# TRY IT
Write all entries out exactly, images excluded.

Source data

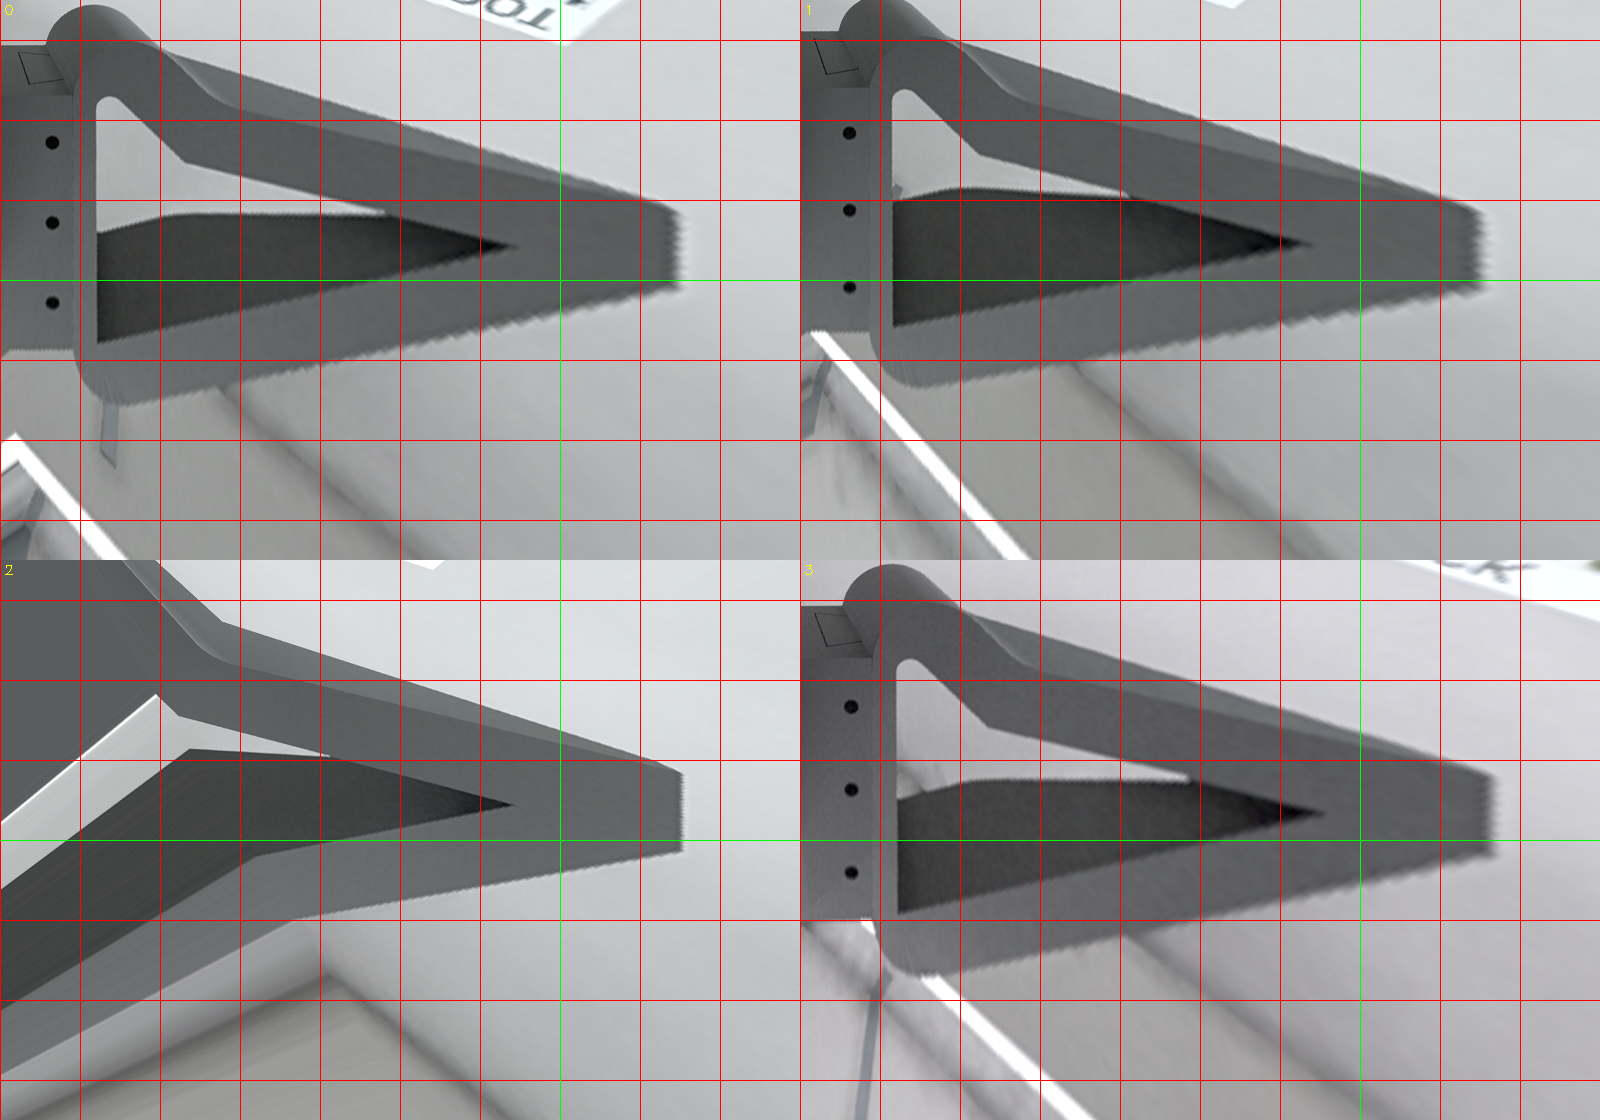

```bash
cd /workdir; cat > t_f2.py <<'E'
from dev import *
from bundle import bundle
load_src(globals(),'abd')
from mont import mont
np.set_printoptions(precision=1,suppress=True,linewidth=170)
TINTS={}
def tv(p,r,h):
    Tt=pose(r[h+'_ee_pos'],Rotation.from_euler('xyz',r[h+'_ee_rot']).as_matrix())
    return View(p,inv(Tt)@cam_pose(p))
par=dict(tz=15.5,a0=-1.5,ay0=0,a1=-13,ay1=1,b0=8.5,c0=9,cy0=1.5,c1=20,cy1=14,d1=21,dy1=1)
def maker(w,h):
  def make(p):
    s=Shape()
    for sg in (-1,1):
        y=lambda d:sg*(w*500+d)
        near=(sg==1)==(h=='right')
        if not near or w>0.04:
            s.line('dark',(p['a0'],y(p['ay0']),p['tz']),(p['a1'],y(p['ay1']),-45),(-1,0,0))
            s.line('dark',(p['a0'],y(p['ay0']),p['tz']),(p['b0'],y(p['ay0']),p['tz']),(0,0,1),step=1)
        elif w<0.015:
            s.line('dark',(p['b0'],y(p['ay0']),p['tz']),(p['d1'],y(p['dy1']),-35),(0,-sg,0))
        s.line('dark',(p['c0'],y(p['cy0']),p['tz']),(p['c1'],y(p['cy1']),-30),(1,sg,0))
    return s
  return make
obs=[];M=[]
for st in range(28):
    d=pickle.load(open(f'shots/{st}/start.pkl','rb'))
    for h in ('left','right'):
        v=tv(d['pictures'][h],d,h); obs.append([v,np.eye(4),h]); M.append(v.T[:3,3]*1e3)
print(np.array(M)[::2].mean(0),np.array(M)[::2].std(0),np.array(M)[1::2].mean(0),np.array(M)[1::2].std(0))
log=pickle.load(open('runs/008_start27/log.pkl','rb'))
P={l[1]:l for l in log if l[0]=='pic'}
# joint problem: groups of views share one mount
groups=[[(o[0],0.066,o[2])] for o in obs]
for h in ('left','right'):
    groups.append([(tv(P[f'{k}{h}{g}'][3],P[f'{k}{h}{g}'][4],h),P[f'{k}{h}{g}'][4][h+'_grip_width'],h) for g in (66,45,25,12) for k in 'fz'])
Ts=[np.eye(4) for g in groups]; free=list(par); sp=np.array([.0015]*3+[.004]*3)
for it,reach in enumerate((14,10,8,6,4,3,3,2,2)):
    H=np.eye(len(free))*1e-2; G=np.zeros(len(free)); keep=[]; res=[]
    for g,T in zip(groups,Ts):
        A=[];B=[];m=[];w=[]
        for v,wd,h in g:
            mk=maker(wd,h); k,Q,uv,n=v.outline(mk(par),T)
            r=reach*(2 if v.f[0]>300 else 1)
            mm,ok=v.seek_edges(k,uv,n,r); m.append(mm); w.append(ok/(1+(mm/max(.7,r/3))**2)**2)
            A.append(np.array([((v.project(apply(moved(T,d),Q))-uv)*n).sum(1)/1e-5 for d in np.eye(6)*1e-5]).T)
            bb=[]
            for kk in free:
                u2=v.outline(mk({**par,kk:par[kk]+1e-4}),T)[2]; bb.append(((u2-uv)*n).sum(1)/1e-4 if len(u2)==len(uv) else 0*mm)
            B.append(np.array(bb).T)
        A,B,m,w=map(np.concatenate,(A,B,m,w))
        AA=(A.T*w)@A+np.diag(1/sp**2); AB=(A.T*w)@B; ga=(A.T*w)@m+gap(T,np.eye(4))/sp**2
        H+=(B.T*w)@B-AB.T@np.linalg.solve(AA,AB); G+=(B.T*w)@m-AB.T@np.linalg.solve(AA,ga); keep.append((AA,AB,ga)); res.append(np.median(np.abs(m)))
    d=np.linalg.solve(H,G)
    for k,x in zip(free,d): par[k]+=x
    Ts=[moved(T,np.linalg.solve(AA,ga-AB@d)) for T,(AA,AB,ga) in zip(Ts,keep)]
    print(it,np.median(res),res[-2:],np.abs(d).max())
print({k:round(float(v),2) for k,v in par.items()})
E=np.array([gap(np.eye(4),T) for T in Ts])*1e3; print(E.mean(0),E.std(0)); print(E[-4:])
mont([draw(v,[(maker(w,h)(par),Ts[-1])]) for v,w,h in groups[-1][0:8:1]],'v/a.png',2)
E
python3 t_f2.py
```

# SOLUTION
```bash
cd /workdir; cat > t_f2.py <<'E'
from dev import *
from bundle import bundle
load_src(globals(),'abd')
from mont import mont
np.set_printoptions(precision=1,suppress=True,linewidth=170)
TINTS={}
def tv(p,r,h):
    Tt=pose(r[h+'_ee_pos'],Rotation.from_euler('xyz',r[h+'_ee_rot']).as_matrix())
    return View(p,inv(Tt)@cam_pose(p))
par=dict(tz=15.5,a0=-1.5,ay0=0,a1=-13,ay1=1,b0=8.5,c0=9,cy0=1.5,c1=20,cy1=14,d1=21,dy1=1)
def maker(w,h):
  def make(p):
    s=Shape()
    for sg in (-1,1):
        y=lambda d:sg*(w*500+d)
        near=(sg==1)==(h=='right')
        if not near or w>0.04:
            s.line('dark',(p['a0'],y(p['ay0']),p['tz']),(p['a1'],y(p['ay1']),-45),(-1,0,0))
            s.line('dark',(p['a0'],y(p['ay0']),p['tz']),(p['b0'],y(p['ay0']),p['tz']),(0,0,1),step=1)
        elif w<0.015:
            s.line('dark',(p['b0'],y(p['ay0']),p['tz']),(p['d1'],y(p['dy1']),-35),(0,-sg,0))
        s.line('dark',(p['c0'],y(p['cy0']),p['tz']),(p['c1'],y(p['cy1']),-30),(1,sg,0))
    return s
  return make
obs=[];M=[]
for st in range(28):
    d=pickle.load(open(f'shots/{st}/start.pkl','rb'))
    for h in ('left','right'):
        v=tv(d['pictures'][h],d,h); obs.append([v,np.eye(4),h]); M.append(v.T[:3,3]*1e3)
print(np.array(M)[::2].mean(0),np.array(M)[::2].std(0),np.array(M)[1::2].mean(0),np.array(M)[1::2].std(0))
log=pickle.load(open('runs/008_start27/log.pkl','rb'))
P={l[1]:l for l in log if l[0]=='pic'}
# joint problem: groups of views share one mount
groups=[[(o[0],0.066,o[2])] for o in obs]
for h in ('left','right'):
    groups.append([(tv(P[f'{k}{h}{g}'][3],P[f'{k}{h}{g}'][4],h),P[f'{k}{h}{g}'][4][h+'_grip_width'],h) for g in (66,45,25,12) for k in 'fz'])
Ts=[np.eye(4) for g in groups]; free=list(par); sp=np.array([.0015]*3+[.004]*3)
for it,reach in enumerate((14,10,8,6,4,3,3,2,2)):
    H=np.eye(len(free))*1e-2; G=np.zeros(len(free)); keep=[]; res=[]
    for g,T in zip(groups,Ts):
        A=[];B=[];m=[];w=[]
        for v,wd,h in g:
            mk=maker(wd,h); k,Q,uv,n=v.outline(mk(par),T)
            r=reach*(2 if v.f[0]>300 else 1)
            mm,ok=v.seek_edges(k,uv,n,r); m.append(mm); w.append(ok/(1+(mm/max(.7,r/3))**2)**2)
            A.append(np.array([((v.project(apply(moved(T,d),Q))-uv)*n).sum(1)/1e-5 for d in np.eye(6)*1e-5]).T)
            bb=[]
            for kk in free:
                u2=v.outline(mk({**par,kk:par[kk]+1e-4}),T)[2]; bb.append(((u2-uv)*n).sum(1)/1e-4 if len(u2)==len(uv) else 0*mm)
            B.append(np.array(bb).T)
        A,B,m,w=map(np.concatenate,(A,B,m,w))
        AA=(A.T*w)@A+np.diag(1/sp**2); AB=(A.T*w)@B; ga=(A.T*w)@m+gap(T,np.eye(4))/sp**2
        H+=(B.T*w)@B-AB.T@np.linalg.solve(AA,AB); G+=(B.T*w)@m-AB.T@np.linalg.solve(AA,ga); keep.append((AA,AB,ga)); res.append(np.median(np.abs(m)))
    d=np.linalg.solve(H,G)
    for k,x in zip(free,d): par[k]+=x
    Ts=[moved(T,np.linalg.solve(AA,ga-AB@d)) for T,(AA,AB,ga) in zip(Ts,keep)]
    print(it,np.median(res),res[-2:],np.abs(d).max())
print({k:round(float(v),2) for k,v in par.items()})
E=np.array([gap(np.eye(4),T) for T in Ts])*1e3; print(E.mean(0),E.std(0)); print(E[-4:])
mont([draw(v,[(maker(w,h)(par),Ts[-1])]) for v,w,h in groups[-1][0:8:1]],'v/a.png',2)
E
python3 t_f2.py
```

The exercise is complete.